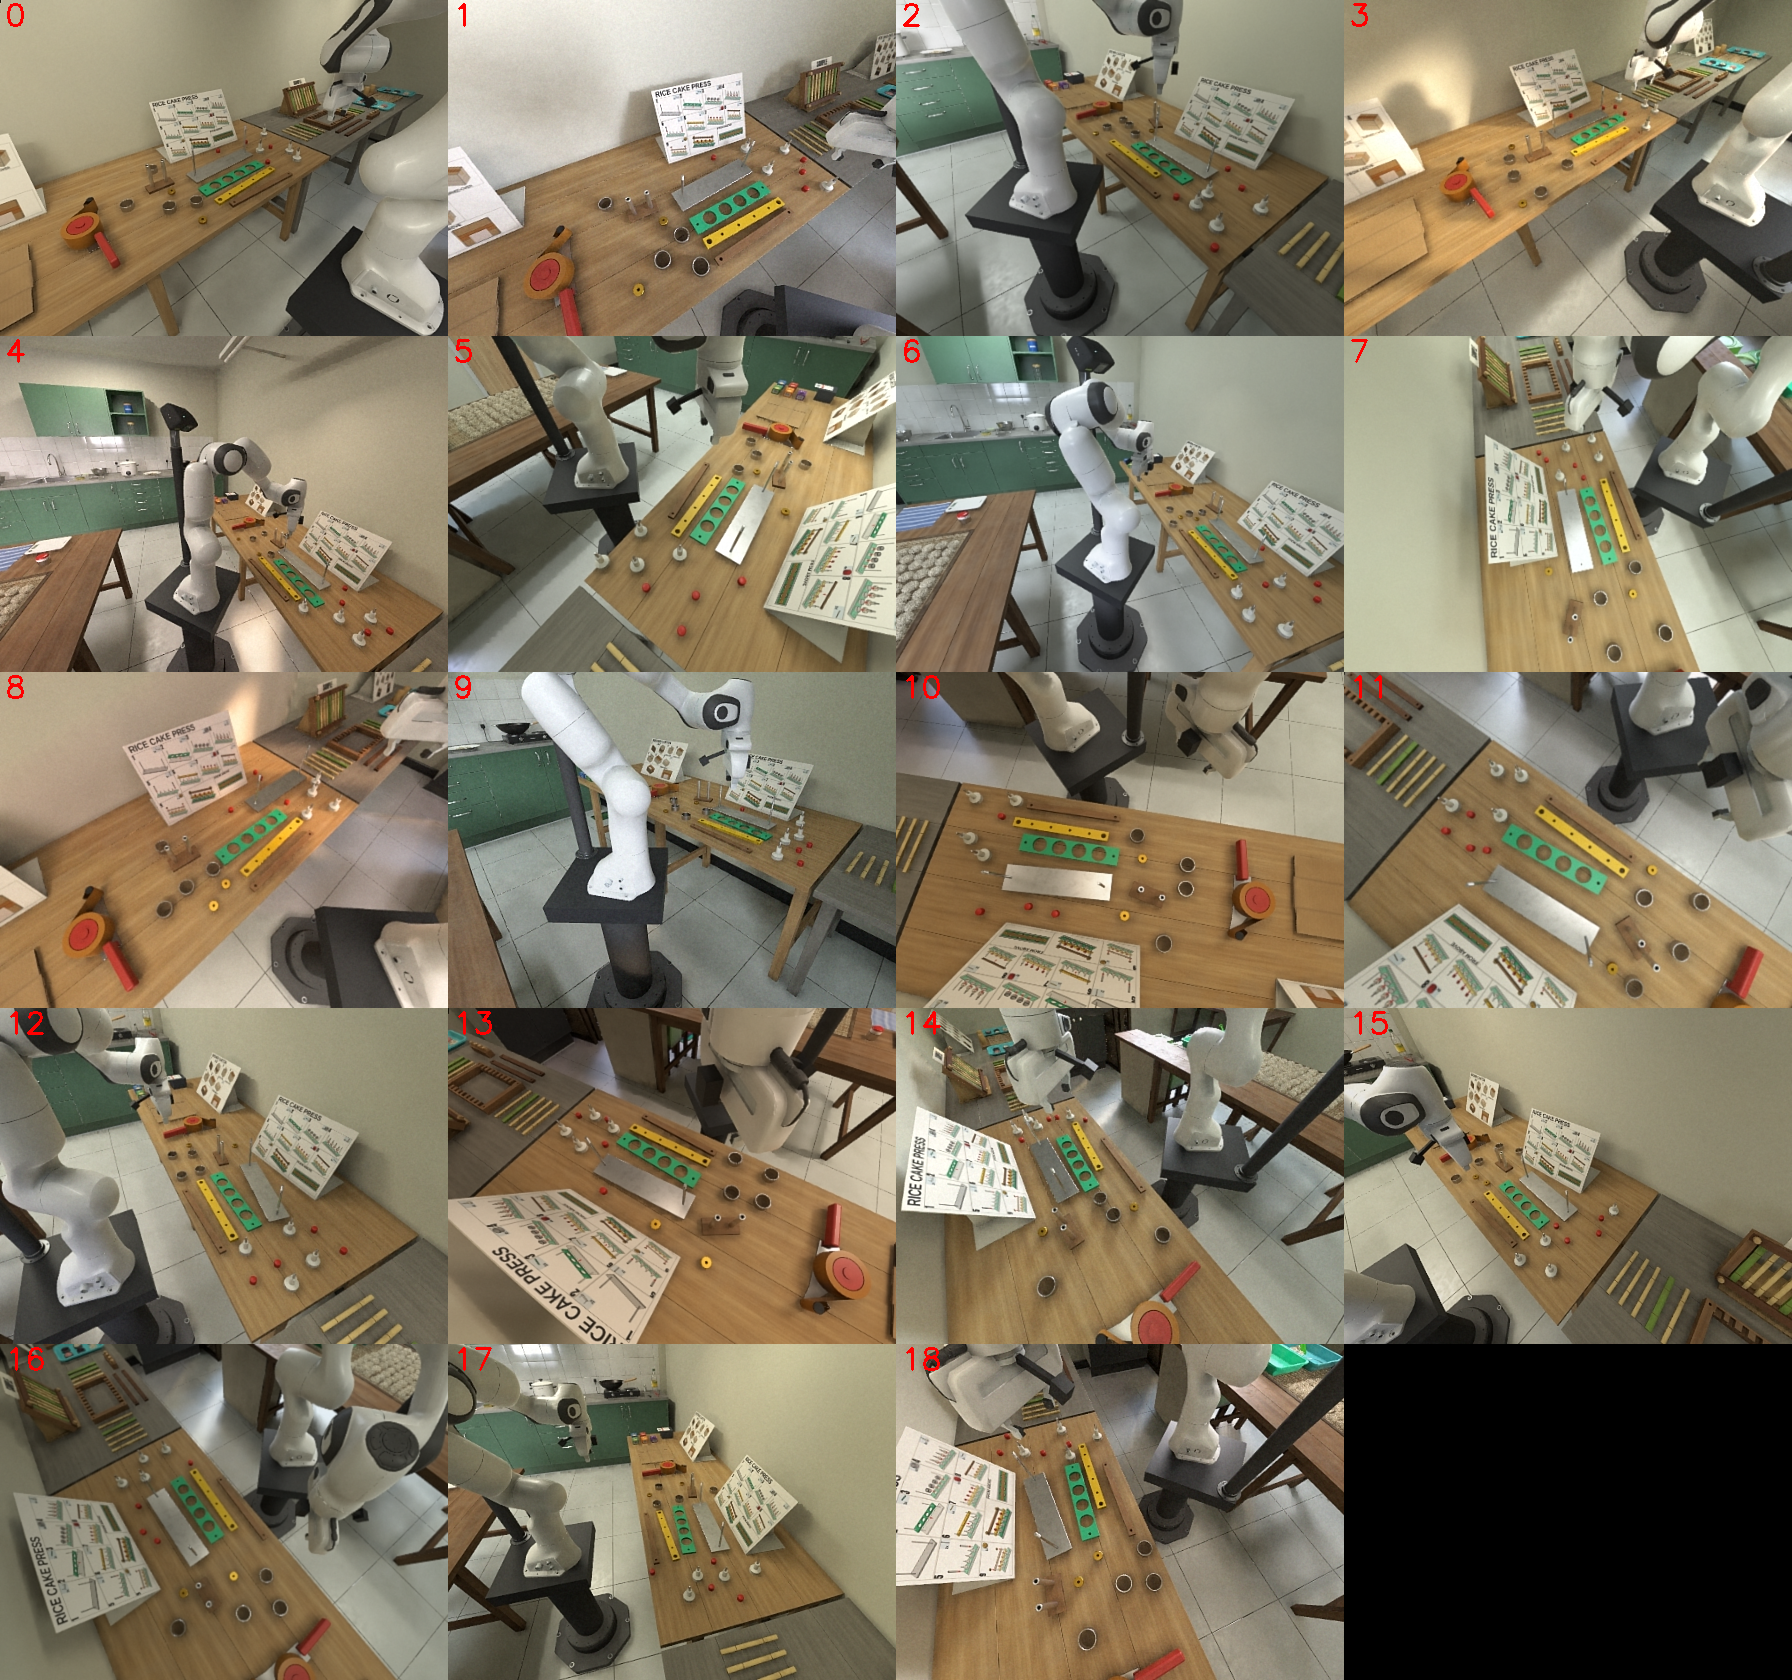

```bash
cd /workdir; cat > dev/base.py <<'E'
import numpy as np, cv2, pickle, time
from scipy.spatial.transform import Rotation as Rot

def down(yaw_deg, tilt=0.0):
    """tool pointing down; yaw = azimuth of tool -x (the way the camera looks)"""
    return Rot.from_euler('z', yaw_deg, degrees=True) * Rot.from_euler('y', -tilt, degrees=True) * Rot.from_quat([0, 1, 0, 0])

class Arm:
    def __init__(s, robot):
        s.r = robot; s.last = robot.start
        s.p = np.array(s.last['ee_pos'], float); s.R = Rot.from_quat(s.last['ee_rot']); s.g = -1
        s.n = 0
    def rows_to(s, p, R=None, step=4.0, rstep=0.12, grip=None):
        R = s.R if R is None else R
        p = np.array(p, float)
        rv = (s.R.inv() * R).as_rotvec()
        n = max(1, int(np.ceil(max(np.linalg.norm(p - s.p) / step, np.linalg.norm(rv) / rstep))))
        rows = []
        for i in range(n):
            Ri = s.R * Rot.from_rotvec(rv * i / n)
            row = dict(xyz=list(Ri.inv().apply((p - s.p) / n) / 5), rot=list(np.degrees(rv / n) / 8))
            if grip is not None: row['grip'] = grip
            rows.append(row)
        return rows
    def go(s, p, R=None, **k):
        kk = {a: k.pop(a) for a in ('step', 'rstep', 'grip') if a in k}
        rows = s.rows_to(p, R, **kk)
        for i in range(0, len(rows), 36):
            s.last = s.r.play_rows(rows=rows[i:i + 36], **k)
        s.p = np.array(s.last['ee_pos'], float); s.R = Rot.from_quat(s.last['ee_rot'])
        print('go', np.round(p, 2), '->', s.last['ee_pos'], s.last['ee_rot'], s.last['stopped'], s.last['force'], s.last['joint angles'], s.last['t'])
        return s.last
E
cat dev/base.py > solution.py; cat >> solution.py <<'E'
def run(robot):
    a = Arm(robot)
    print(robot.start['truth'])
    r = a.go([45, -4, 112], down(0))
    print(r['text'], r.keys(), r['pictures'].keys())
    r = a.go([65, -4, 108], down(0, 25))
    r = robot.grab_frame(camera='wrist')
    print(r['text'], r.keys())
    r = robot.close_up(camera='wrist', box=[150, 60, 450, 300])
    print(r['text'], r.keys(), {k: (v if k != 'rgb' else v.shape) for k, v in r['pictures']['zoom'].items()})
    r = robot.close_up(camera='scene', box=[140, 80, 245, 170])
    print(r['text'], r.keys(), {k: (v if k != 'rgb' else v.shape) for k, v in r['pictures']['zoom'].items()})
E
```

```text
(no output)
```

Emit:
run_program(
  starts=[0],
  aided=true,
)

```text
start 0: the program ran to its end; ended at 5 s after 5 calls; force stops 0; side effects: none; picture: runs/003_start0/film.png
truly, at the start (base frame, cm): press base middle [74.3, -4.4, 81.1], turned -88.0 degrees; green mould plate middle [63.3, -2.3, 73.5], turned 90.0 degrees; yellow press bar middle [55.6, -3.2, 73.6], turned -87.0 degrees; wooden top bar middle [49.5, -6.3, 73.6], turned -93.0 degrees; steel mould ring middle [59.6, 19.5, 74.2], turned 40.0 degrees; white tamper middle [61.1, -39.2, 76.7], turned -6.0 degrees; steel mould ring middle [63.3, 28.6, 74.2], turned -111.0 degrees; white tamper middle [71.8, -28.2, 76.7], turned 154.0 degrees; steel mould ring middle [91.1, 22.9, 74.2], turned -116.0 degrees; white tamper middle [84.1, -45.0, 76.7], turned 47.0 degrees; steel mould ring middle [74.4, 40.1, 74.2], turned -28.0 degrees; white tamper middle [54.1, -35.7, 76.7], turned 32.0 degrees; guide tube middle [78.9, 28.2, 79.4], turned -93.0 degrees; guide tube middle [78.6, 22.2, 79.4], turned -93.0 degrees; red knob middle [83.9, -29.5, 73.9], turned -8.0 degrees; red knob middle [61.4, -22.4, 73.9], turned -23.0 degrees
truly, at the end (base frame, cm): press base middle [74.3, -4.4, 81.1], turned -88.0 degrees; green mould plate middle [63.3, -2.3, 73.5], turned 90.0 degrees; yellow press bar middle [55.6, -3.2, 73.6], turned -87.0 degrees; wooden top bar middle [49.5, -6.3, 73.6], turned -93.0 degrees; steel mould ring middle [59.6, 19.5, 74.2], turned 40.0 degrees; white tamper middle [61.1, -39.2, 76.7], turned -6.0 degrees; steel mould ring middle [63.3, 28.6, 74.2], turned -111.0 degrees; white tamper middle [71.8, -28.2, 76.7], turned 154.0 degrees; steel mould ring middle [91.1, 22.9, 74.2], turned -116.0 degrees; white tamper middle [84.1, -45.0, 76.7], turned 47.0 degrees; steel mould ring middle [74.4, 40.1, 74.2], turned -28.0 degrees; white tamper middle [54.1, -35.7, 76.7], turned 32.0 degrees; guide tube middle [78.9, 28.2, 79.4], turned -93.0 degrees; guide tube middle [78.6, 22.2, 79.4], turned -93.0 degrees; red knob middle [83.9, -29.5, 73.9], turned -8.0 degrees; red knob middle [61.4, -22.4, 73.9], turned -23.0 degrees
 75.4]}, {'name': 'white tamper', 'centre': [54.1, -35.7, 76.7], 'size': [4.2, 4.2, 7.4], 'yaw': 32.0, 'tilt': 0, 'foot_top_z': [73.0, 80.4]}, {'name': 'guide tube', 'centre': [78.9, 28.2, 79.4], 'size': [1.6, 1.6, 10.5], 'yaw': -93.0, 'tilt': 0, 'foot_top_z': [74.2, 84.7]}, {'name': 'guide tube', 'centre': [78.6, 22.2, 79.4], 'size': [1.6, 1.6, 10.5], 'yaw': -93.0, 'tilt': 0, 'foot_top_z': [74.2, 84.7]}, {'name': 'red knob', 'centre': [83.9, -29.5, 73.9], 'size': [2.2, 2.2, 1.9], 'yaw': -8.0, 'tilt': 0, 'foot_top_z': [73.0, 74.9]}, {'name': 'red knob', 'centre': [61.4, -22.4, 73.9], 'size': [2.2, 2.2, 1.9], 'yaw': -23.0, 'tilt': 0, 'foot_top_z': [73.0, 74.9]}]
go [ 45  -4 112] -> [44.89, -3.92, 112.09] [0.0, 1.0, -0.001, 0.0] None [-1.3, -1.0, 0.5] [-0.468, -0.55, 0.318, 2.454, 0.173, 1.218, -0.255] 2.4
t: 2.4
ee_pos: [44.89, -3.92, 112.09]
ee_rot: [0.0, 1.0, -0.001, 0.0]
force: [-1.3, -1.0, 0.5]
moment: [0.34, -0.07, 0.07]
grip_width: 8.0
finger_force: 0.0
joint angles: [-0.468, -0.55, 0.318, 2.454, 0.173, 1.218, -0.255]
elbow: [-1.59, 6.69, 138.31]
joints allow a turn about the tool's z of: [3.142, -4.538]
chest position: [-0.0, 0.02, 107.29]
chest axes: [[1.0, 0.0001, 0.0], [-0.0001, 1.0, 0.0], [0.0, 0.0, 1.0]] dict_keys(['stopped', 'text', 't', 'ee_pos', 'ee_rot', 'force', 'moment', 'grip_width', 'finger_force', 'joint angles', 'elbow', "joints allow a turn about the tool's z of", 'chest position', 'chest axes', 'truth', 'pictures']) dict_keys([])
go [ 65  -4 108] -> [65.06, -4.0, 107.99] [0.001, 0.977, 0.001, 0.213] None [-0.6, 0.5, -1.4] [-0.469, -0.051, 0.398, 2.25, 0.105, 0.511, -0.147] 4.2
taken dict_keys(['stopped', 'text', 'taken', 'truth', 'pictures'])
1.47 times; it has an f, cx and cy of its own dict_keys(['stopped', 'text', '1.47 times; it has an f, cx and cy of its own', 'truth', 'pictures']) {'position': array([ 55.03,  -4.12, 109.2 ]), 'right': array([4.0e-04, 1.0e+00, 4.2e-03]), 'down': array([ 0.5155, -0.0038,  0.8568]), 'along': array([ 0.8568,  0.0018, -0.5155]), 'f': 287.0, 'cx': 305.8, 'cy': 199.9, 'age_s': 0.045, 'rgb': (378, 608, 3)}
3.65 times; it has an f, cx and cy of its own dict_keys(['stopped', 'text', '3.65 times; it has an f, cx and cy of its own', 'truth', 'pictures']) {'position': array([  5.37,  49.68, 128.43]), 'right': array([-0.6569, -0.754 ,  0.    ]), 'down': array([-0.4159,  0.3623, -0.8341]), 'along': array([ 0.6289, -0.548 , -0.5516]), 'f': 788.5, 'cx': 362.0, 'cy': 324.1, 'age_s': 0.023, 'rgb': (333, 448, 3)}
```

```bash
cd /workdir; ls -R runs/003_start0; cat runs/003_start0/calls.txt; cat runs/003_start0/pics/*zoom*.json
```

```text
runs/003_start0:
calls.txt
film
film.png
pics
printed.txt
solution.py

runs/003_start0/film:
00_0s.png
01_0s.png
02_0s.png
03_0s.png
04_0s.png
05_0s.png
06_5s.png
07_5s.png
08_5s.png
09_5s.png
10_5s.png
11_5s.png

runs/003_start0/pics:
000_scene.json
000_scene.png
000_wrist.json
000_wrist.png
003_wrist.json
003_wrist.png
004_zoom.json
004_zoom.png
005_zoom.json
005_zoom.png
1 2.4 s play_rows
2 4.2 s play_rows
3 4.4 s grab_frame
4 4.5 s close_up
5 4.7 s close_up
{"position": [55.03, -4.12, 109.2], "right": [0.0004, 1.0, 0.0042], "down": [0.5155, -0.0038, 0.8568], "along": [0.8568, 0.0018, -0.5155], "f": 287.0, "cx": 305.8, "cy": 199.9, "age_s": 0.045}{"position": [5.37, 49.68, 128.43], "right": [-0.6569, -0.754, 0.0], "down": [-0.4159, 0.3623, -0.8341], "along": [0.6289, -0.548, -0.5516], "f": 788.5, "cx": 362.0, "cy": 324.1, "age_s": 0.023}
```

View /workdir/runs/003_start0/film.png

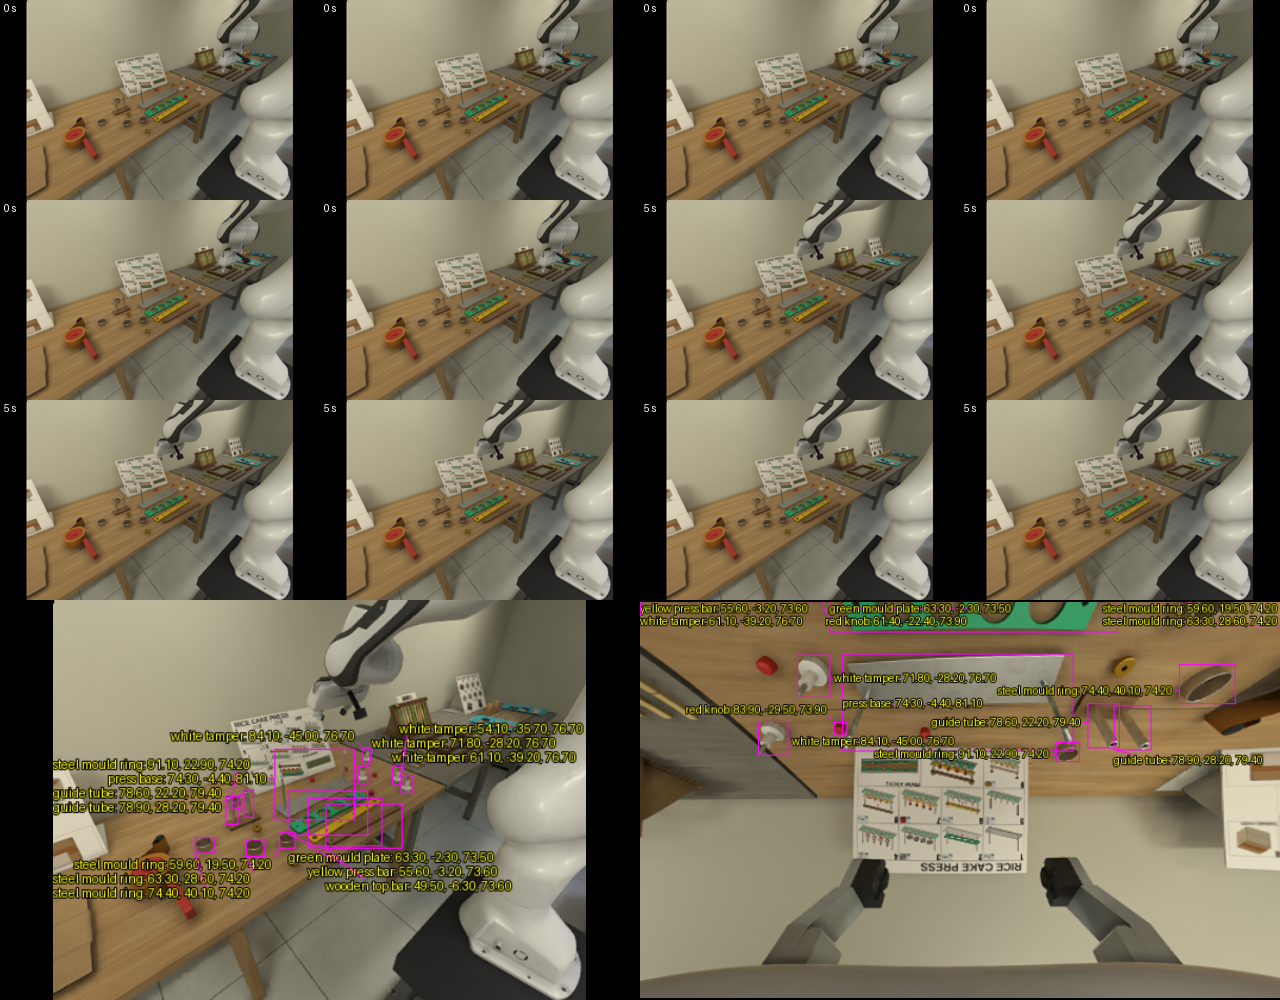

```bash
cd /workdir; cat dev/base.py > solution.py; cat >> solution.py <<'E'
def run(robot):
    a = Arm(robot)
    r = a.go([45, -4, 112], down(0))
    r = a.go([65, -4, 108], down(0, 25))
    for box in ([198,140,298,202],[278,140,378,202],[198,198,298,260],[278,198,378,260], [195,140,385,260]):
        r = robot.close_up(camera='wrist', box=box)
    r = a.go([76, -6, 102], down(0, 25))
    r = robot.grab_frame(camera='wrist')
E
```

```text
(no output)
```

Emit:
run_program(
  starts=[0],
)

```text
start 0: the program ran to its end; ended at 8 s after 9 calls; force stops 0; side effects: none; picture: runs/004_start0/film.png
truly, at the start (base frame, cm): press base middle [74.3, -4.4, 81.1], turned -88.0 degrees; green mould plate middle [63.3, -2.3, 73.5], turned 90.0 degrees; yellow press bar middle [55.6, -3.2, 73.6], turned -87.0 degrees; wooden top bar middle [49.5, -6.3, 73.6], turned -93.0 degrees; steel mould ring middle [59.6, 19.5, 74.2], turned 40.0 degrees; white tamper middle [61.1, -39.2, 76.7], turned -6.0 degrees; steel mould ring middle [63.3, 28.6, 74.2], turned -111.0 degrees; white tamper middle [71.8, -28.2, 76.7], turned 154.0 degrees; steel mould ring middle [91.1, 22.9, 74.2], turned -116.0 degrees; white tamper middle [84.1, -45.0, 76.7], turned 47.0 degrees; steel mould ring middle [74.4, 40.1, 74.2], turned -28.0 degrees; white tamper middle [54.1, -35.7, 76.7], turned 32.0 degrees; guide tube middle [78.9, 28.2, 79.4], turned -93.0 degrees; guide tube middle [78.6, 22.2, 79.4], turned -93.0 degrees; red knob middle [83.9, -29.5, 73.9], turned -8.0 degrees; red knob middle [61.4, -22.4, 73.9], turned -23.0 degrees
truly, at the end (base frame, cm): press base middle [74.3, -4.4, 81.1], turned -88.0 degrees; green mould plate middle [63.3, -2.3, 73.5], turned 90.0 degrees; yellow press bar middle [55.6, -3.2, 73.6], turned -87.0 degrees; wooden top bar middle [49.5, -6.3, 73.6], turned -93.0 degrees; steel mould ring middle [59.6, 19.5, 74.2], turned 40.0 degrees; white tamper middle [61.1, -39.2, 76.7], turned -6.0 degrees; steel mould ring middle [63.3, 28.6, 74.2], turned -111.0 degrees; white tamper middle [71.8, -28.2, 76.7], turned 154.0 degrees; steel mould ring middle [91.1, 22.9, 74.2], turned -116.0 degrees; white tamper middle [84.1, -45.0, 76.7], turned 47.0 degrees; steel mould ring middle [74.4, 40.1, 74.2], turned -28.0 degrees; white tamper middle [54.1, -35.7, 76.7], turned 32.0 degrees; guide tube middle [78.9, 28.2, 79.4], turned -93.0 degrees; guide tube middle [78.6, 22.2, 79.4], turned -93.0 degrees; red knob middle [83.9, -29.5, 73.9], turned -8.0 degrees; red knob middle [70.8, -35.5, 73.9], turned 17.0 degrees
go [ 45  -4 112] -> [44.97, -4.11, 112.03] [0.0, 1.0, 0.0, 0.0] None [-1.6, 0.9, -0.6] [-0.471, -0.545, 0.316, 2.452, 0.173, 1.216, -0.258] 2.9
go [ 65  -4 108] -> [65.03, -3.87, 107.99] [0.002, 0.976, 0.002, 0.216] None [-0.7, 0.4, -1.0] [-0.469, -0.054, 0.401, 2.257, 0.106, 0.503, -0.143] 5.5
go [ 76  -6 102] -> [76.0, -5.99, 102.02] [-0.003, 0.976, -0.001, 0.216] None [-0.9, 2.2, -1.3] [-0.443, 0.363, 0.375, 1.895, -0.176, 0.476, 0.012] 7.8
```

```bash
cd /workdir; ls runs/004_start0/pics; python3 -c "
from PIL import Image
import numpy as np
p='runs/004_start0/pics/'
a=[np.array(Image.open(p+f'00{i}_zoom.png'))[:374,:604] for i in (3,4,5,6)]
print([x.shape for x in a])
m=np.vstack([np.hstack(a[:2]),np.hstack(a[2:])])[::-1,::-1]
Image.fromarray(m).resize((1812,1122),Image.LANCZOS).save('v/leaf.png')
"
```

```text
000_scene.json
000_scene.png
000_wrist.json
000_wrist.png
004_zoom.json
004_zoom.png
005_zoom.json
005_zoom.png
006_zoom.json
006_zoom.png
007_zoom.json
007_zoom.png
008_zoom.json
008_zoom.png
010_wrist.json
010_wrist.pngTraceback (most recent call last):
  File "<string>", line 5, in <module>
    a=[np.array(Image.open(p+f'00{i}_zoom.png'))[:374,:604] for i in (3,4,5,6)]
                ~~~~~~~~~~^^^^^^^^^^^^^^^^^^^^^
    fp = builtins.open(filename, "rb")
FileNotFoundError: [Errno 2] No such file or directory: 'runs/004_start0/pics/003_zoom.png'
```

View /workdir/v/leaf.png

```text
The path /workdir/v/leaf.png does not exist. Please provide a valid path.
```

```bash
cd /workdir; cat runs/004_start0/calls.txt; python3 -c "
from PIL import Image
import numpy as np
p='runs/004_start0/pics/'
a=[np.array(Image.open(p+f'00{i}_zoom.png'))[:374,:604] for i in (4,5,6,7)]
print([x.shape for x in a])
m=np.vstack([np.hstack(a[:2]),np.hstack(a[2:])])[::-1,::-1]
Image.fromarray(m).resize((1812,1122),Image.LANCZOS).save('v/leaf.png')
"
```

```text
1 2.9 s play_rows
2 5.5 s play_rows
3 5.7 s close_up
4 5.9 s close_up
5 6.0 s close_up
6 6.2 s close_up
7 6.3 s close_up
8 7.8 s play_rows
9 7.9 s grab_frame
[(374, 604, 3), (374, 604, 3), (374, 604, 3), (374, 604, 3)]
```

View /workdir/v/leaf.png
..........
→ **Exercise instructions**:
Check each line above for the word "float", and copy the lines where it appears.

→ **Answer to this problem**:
        s.p = np.array(s.last['ee_pos'], float); s.R = Rot.from_quat(s.last['ee_rot']); s.g = -1
        p = np.array(p, float)
        s.p = np.array(s.last['ee_pos'], float); s.R = Rot.from_quat(s.last['ee_rot'])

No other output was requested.